Ohio State University law professor Garry Jenkins will take over as Minnesota’s law dean on July 31, provided he is approved by the Board of Regents in June, according to a press release and the New York Times DealBook blog. He is a former chief operating officer and general counsel for the Goldman Sachs Foundation.

Jenkins will be taking over at a time when the University of Minnesota law school responded to the drop in applications by cutting enrollment. The size of the school’s 1L class dropped to 174 in the 2015 school year, down from 250 a few years before that.

The school is using university money to supplement law school finances, while cutting staff and delaying hiring for faculty openings, the Times reports. It has also created a Minnesota Law Public Interest Residence Program that allows 3Ls to work in public interest in government jobs where they will work full-time after graduation. The school has also increased financial aid to lower tuition by varying amounts for 90 percent of its students.
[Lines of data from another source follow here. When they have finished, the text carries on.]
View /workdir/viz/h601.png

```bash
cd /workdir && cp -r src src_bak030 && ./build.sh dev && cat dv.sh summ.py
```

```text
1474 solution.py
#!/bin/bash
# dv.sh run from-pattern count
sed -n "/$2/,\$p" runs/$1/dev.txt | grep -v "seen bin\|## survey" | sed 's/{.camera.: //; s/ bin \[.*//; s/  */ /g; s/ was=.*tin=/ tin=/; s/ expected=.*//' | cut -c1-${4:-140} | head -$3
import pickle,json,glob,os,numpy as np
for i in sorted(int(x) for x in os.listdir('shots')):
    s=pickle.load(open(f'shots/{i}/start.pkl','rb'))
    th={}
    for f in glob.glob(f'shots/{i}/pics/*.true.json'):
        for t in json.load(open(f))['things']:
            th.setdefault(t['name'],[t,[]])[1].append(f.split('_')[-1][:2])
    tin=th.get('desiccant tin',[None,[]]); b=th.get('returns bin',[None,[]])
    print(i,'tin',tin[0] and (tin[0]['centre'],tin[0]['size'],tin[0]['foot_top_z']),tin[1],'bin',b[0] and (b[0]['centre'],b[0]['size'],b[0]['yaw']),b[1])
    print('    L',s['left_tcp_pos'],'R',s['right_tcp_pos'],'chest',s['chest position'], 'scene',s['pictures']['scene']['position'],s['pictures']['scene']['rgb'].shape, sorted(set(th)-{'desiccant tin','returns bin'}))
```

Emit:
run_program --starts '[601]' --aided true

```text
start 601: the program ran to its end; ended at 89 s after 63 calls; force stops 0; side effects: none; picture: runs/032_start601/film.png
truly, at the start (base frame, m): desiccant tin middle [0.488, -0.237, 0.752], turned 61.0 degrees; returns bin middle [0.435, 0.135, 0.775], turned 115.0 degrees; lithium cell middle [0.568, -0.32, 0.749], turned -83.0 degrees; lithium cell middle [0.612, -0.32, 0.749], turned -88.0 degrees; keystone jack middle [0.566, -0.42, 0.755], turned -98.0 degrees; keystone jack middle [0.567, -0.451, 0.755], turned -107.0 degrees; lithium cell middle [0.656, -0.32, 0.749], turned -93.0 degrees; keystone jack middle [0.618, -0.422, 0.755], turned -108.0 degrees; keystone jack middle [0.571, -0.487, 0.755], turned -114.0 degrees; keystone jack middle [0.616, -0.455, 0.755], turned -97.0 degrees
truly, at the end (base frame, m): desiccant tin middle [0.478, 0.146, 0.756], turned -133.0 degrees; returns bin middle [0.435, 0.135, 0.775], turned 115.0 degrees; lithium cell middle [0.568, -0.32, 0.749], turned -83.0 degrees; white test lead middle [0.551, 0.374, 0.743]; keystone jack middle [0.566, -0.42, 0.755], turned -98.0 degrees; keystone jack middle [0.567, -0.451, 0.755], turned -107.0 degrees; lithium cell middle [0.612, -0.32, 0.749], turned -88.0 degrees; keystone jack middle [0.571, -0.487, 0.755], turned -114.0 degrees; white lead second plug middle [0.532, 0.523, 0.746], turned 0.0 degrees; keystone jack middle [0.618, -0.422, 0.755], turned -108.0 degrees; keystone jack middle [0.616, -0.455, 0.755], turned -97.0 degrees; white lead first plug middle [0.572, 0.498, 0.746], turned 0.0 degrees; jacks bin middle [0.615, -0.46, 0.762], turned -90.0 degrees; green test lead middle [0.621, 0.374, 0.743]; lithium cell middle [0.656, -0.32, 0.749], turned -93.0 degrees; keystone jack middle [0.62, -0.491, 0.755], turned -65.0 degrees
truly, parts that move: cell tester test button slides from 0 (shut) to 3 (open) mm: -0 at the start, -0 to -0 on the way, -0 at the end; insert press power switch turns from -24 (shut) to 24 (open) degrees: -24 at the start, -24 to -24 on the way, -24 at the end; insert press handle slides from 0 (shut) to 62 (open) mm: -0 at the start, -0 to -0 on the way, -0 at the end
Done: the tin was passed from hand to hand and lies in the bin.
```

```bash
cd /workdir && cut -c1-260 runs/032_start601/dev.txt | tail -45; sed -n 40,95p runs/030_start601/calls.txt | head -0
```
Amid the changes, the school’s U.S. News ranking has fallen to No. 22 (in a tie with two other schools), down from No. 20.

The Times notes that the school has “hometown competition” from other law schools and cites a gloomy assessment by Cleveland-Marshall emeritus law professor David Barnhizer. He asserts that law schools in the Great Lakes and Midwest region are operating in areas that are economically depressed with populations that are static, aging or declining.

Barnhizer told the Times he believes that many lesser-ranked law schools in the region (but not Minnesota’s higher-ranked school) will “simply wither away.”